Studio album by the Aces
- Released: August 15, 2025
- Genre: Disco-pop
- Length: 33:38 (standard) 42:06 (After Hours edition)
- Label: The Aces Music

The Aces chronology
| I've Loved You for So Long (2023) | Gold Star Baby (2025) |  |

= Gold Star Baby =

Gold Star Baby is the fourth studio album by the American indie pop band the Aces. It was released on August 15, 2025, under the band's own label The Aces Music.

A deluxe edition subtitled After Hours was announced in November 2025 and released in February 2026.

==Background and composition==
Gold Star Baby and its release date were announced by the Aces on June 27, 2025. Upon the announcement of the album, several publications described it as a disco-pop record. (Note: Attributed to articles about the album written by Amber Bintliff of Melodic Magazine, Lex Hervoix of Stage Right Secrets, and Ben Pagani of Beyond the State Magazine.)
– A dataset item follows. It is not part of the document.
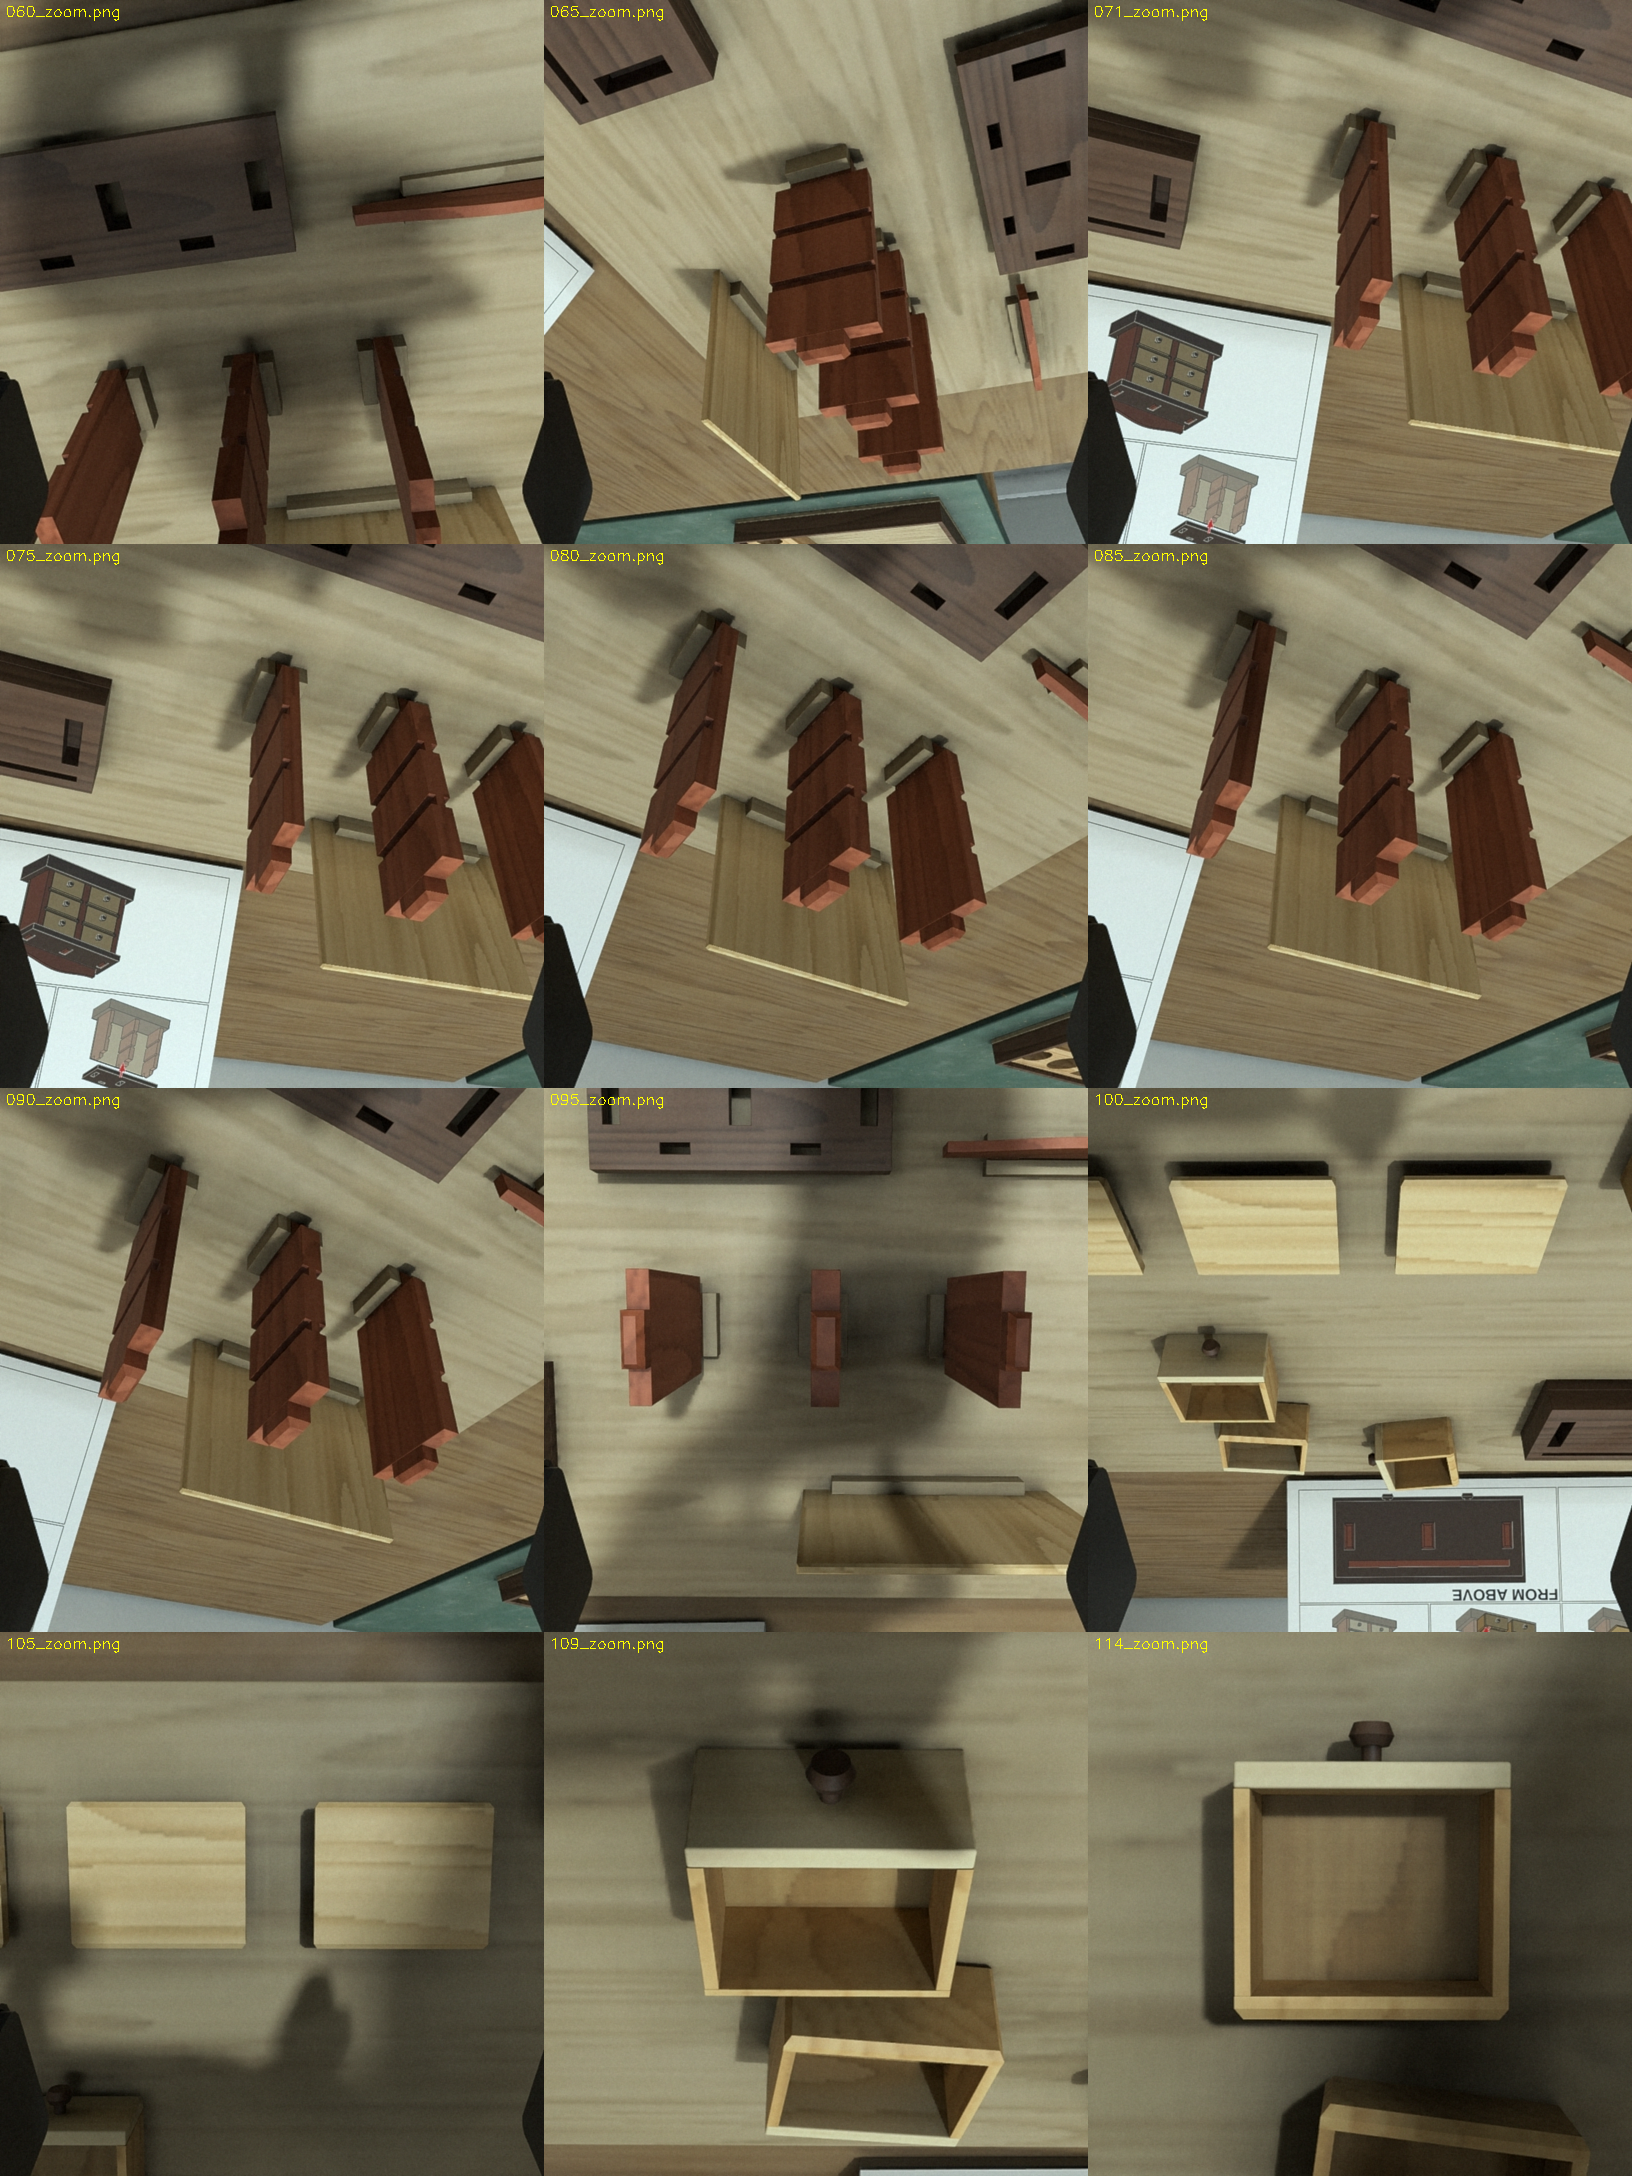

In an interview with People, lead singer Cristal Ramirez stated that she and her sister and band member Alisa Ramirez initially disagreed about which direction to take the album in, stating: "I remember fighting with Alisa about [the album's sound] because she was so sure about it early on. She's like, 'We need to write a disco record.' You're bugging me, I haven't even written three songs. Can I just write some music? I don't know what it's gonna be."

==Critical reception==
Upon release, Gold Star Baby received positive acclaim from music critics. Mary Chiney of Beats per Minute gave the album a score of 81% and concluded her review by writing: "In a pop landscape crowded with singles engineered for the algorithm, Gold Star Baby feels like a night thrown for real people, in real rooms, with real heat in the air. You walk in as a listener; you walk out part of the story. Royvi Hernandez of Earmilk rated the album four out of five stars and wrote that it "takes the listener on a fun groovy dance getaway that makes you feel like your shining on the dance floor at a disco club and people are jealous as you’re walking in the room."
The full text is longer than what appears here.